Logo, vejamos os motivos disso: 

Os motivos 

  • Dívida bruta 

Segundo o chefe do departamento de estatísticas do Banco Central, Fernando Rocha, a dívida bruta tem se mantido em trajetória de crescimento, o que é um reflexo da situação fiscal do país.

Situação fiscal? Com a pandemia, o governo teve um grande aumento nos gastos com 

  • programas emergenciais;
  • linha de crédito para empresas.  

Estatísticas de impacto financeiro | Foto Premium

Dessa forma, para financiar esses gastos, o governo elevou a emissão de títulos públicos e este aumento, em específico, foi o responsável pelo acréscimo de 1,4 ponto percentual em relação ao mês anterior. 

Como assim? Com os títulos, o governo consegue arrecadar capital para financiar seus gastos.

Entretanto, ao mesmo tempo, este também entra em dívida com aqueles que “emprestaram” tal capital por um certo tempo a uma taxa de juros. 

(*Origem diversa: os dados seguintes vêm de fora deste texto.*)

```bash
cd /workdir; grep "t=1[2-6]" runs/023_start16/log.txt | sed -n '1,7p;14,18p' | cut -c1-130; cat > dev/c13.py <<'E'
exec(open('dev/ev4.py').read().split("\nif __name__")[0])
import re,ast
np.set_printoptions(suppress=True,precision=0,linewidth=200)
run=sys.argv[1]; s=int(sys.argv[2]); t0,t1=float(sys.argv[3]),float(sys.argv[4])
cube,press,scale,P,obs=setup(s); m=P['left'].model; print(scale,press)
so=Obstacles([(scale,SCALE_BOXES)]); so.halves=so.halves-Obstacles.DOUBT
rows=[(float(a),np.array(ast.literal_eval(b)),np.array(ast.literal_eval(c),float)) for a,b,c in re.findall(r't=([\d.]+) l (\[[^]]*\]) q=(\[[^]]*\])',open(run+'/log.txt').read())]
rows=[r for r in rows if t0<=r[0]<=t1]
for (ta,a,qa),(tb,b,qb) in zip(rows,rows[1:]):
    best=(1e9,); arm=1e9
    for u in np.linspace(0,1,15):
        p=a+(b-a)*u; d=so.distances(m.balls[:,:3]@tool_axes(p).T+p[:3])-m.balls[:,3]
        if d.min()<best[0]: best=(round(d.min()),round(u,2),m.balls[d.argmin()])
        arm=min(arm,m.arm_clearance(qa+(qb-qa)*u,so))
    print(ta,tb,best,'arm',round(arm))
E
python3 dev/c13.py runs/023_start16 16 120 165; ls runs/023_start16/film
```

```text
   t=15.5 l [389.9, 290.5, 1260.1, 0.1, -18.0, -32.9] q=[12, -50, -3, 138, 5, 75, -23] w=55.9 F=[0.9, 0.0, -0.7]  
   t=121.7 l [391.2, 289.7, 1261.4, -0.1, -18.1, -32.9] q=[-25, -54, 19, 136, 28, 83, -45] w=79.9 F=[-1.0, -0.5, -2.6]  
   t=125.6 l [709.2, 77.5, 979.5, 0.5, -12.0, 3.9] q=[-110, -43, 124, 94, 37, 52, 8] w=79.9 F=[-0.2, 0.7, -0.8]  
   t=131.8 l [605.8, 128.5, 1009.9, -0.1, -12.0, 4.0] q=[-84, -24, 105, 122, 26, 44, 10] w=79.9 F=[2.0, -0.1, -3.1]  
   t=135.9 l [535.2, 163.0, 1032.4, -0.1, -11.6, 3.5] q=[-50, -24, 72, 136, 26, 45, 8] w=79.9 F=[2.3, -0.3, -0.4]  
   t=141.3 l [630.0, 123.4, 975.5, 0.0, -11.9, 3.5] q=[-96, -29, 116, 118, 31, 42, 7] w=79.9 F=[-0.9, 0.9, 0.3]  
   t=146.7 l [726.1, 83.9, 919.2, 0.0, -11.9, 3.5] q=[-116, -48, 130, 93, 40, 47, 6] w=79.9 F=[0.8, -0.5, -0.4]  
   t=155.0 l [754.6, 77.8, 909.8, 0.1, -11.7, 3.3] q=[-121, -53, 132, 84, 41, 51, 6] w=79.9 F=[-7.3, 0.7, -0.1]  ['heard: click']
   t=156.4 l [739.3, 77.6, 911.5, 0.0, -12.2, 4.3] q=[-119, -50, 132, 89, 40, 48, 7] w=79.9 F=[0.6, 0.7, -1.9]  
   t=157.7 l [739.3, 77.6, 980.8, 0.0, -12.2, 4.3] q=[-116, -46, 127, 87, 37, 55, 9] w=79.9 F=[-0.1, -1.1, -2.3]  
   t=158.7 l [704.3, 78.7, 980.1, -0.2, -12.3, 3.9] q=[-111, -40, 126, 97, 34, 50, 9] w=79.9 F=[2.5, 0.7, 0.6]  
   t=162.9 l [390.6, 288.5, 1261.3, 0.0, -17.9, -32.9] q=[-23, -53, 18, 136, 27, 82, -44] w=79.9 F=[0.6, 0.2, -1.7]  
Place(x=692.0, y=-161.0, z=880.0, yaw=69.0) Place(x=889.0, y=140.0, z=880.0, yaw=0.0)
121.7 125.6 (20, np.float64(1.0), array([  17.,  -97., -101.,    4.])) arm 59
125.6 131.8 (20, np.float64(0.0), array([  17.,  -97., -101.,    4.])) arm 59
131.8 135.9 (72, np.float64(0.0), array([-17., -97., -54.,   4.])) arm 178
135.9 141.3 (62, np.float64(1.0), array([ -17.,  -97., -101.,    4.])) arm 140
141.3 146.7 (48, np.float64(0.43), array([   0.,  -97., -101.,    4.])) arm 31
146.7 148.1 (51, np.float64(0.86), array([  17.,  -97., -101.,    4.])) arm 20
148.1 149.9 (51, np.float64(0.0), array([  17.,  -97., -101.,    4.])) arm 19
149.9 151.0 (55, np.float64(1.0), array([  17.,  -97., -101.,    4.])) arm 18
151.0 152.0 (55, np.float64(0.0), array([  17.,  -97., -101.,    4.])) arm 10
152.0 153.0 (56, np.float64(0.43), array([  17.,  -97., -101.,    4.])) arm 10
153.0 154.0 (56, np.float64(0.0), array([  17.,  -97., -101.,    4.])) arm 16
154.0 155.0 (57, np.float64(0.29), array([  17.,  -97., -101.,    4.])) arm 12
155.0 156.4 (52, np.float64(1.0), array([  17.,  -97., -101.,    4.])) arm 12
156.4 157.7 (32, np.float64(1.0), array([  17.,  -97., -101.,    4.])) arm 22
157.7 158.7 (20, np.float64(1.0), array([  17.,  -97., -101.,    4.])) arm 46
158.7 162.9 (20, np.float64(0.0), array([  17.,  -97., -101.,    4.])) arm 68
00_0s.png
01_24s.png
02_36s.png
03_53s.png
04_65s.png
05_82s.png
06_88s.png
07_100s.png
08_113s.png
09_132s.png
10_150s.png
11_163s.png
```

Entenda como funciona os títulos públicos. 

Nesse sentido,

  • 0,4 ponto percentual se deu pela incorporação dos juros (para que os títulos sejam mais atrativos)
  • 0,2 ponto percentual da alta do dólar. 
  • Dívida líquida 

Do mesmo modo, a dívida pública líquida (desconta os ativos do governo) teve um acréscimo de 0,6 ponto percentual em relação a agosto. 

Assim, a dívida que contabiliza débitos e créditos do governo teve um aumento, principalmente, pela contas públicas.  

Dessa forma, o crescimento do rombo nas contas públicas representa 0,9 ponto percentual e os juros, 0,5.

Por outro lado, com o aumento do valor do dólar no período, a dívida líquida foi puxada 0,6 ponto percentual para baixo.

Como assim? Com a valorização do dólar, é necessário menos dólares para 1 real. Assim, a dívida líquida que é contabilizada em reais, é descontada das reservas nacionais que são mensuradas em dólar. 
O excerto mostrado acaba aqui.